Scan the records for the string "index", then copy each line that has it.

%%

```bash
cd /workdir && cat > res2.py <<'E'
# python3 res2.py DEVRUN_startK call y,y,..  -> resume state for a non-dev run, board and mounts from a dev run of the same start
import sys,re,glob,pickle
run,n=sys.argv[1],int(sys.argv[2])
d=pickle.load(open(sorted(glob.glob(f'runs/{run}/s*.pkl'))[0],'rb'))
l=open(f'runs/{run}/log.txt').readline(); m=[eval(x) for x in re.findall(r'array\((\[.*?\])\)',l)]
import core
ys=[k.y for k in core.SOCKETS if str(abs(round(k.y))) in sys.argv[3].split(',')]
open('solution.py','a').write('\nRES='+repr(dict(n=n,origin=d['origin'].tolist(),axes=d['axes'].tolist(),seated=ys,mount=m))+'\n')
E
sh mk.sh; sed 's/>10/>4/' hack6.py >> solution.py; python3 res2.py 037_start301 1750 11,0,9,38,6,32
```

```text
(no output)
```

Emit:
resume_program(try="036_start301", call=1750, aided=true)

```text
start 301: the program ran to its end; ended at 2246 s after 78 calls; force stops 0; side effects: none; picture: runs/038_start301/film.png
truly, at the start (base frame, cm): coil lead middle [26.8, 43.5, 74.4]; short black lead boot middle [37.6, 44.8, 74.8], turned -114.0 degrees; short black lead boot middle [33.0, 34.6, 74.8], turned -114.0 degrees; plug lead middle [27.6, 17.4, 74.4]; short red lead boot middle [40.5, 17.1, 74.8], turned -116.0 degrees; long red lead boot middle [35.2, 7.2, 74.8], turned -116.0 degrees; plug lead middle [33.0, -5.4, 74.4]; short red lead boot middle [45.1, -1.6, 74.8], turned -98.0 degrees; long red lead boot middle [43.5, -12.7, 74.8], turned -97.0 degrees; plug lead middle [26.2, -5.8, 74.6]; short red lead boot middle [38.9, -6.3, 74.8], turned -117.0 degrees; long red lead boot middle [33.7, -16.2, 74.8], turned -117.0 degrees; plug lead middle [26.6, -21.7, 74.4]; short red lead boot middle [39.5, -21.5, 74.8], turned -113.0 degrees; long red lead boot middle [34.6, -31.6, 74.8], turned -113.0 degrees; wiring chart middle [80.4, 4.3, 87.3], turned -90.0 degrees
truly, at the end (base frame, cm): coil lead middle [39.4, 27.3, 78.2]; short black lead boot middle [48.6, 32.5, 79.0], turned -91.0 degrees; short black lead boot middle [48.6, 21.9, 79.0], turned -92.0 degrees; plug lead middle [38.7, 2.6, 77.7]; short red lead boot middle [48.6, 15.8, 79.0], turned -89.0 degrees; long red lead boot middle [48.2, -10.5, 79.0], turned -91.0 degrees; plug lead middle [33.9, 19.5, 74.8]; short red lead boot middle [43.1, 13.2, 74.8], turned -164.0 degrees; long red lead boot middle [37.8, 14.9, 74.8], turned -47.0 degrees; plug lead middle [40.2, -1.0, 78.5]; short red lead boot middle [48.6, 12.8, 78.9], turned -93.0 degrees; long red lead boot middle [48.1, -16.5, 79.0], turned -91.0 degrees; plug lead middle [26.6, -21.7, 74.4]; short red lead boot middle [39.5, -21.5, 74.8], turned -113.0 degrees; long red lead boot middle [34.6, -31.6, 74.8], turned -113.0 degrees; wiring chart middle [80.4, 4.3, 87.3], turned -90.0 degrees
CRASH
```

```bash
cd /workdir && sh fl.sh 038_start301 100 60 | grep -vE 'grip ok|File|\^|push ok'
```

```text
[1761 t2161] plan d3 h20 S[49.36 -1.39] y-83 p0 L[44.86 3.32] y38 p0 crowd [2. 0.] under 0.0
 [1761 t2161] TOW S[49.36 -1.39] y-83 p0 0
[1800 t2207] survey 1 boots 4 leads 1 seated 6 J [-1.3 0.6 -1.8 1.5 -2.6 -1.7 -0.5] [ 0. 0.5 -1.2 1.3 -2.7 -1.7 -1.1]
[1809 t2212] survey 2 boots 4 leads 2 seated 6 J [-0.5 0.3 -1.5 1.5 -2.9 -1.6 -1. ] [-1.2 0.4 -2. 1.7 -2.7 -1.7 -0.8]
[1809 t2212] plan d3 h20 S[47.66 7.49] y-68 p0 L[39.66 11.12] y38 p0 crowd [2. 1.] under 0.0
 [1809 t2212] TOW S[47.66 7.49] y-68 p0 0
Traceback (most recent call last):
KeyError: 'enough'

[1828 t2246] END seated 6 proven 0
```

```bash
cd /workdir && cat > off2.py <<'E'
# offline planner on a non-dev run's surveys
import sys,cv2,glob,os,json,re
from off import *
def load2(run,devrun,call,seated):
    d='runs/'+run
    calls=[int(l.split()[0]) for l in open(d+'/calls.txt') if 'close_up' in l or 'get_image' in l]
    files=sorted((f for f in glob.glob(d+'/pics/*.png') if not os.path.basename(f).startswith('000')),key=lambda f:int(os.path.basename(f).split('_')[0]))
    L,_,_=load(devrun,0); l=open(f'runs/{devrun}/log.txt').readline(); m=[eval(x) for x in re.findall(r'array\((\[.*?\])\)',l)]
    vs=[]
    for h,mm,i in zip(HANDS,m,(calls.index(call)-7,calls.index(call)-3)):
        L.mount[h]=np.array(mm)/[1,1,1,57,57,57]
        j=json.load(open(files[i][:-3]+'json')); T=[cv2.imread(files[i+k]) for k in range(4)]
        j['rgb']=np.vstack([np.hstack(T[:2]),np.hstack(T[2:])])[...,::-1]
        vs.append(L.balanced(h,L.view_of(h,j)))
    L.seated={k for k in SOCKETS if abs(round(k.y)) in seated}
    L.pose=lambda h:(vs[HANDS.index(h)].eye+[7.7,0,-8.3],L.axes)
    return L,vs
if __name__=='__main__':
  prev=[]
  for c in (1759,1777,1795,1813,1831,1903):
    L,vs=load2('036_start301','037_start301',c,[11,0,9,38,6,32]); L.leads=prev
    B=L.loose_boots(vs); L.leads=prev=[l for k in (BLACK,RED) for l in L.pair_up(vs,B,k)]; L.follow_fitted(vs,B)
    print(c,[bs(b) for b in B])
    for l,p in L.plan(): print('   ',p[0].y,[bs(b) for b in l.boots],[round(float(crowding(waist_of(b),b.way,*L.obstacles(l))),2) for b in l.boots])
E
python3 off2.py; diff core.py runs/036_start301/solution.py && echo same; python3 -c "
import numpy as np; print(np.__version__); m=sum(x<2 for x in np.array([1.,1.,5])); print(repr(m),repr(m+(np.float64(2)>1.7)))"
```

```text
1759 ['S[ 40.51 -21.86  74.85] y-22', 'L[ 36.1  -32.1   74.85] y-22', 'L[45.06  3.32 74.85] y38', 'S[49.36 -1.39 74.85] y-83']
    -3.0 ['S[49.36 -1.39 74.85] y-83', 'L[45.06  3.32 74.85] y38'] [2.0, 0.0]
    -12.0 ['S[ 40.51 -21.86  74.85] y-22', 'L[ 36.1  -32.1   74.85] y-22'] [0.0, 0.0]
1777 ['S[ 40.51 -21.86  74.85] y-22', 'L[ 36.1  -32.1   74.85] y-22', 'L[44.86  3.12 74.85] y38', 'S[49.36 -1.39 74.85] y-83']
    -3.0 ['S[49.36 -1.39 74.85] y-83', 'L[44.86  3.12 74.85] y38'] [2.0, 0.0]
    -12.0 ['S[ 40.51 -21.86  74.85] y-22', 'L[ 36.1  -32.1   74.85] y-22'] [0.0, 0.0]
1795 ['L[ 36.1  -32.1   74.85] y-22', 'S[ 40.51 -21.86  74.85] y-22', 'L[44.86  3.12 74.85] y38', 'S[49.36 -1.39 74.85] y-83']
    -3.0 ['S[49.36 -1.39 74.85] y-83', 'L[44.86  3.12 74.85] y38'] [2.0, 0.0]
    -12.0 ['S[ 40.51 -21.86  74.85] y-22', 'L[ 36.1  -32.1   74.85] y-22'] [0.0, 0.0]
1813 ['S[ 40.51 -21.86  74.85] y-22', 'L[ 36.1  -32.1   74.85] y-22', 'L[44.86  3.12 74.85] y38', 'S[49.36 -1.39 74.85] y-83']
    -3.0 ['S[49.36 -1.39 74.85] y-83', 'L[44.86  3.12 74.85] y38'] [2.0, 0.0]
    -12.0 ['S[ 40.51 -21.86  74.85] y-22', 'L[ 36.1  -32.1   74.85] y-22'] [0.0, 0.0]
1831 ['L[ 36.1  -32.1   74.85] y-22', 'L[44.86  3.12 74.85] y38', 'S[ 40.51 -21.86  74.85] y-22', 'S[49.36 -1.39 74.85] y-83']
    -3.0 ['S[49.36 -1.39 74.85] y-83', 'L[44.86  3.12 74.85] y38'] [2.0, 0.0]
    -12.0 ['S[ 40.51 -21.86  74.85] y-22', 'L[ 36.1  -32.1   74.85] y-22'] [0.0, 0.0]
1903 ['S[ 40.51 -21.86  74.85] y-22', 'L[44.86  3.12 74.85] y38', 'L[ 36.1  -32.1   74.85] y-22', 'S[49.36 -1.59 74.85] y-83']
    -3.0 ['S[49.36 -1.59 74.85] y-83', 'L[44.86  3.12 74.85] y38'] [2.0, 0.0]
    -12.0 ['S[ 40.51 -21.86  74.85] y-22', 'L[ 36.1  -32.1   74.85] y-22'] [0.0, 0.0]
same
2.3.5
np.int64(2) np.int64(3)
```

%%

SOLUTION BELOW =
    for h,mm,i in zip(HANDS,m,(calls.index(call)-7,calls.index(call)-3)):
    L.pose=lambda h:(vs[HANDS.index(h)].eye+[7.7,0,-8.3],L.axes)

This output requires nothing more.